Pursuant to Section 13 or 15(d) of

the Securities Exchange Act of 1934

 

Date of Report (Date of earliest event reported): December 31, 2018

 


 

Natera, Inc.

(Exact name of registrant as specified in its charter)

 


 

Delaware

 

001-37478

 

01-0894487

(State or other jurisdiction
of incorporation)

 

(Commission
File Number)

 

(IRS Employer
Identification No.)

 

201 Industrial Road, Suite 410

San Carlos, California 94070

(Address of principal executive offices, including zip code)

 

(650) 249-9090

(Registrant’s telephone number, including area code)

 

N/A

(Former name or former address, if changed since last report)

 


 

Check the appropriate box below if the Form 8-K filing is intended to simultaneously satisfy the filing obligation of the registrant under any of the following provisions (see General Instruction A.2):

 

o            Written communications pursuant to Rule 425 under the Securities Act (17 CFR 230.425)

 

o            Soliciting material pursuant to Rule 14a-12 under the Exchange Act (17 CFR 240.14a-12)

 

o            Pre-commencement communications pursuant to Rule 14d-2(b) under the Exchange Act (17 CFR 240.14d-2(b))

 

o            Pre-commencement communications pursuant to Rule 13e-4(c) under the Exchange Act (17 CFR 240.13e-4(c))

 

Indicate by check mark whether the registrant is an emerging growth company as defined in Rule 405 of the Securities Act of 1933 (§230.405 of this chapter) or Rule 12b-2 of the Securities Exchange Act of 1934 (§240.12b-2 of this chapter).

 

Emerging growth company x

 

If an emerging growth company, indicate by check mark if the registrant has elected not to use the extended transition period for complying with any new or revised financial accounting standards provided pursuant to Section 13(a) of the Exchange Act. x

 

 

 


 

Item 1.01. Entry into a Material Definitive Agreement.

 

On December 31, 2018, Natera, Inc. (“Natera” or the “Company”) entered into an amendment and waiver (“Amendment”) to its credit agreement dated August 8, 2017 (“Credit Agreement”) with OrbiMed Royalty Opportunities II, L.P. (“OrbiMed”).
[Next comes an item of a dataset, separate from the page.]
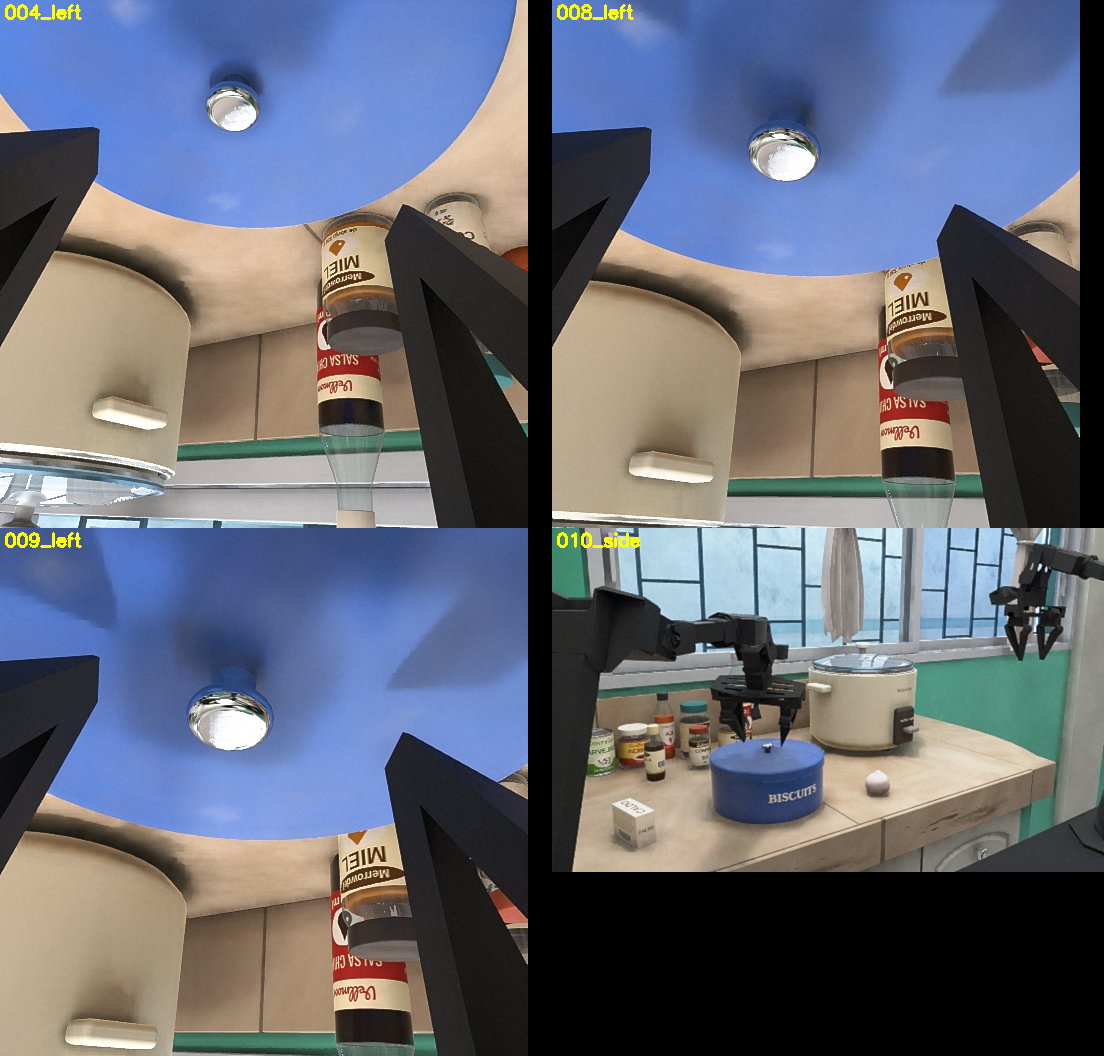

The Credit Agreement provides for a $100,000,000 senior secured term loan facility, of which $75,000,000 was provided to Natera in August 2017 and the remaining $25,000,000 was to be provided at Natera’s request no later than December 31, 2018 (the “Delayed Draw”; collectively, the “Loans”). The Amendment increased the amount of the Delayed Draw to $50,000,000 and extended the deadline for the Delayed Draw to March 31, 2019. Upon the Delayed Draw, if any, the interest rate for the Loans will decrease to the sum of (i) 8.50% plus (ii) the higher of (x) the LIBO Rate for such Interest Period (as defined in the Credit Agreement) and (y) 1.00.

 

The foregoing description of the Amendment is qualified in its entirety by reference to the full text of the Amendment, which Natera intends to file with the Securities and Exchange Commission as an exhibit to its next Annual Report on Form 10-K.

 

Item 2.03. Creation of a Direct Financial Obligation or an Obligation under an Off-Balance Sheet Arrangement of a Registrant.

 

The information set forth under Item 1.01, “Entry into a Material Definitive Agreement,” is incorporated herein by reference.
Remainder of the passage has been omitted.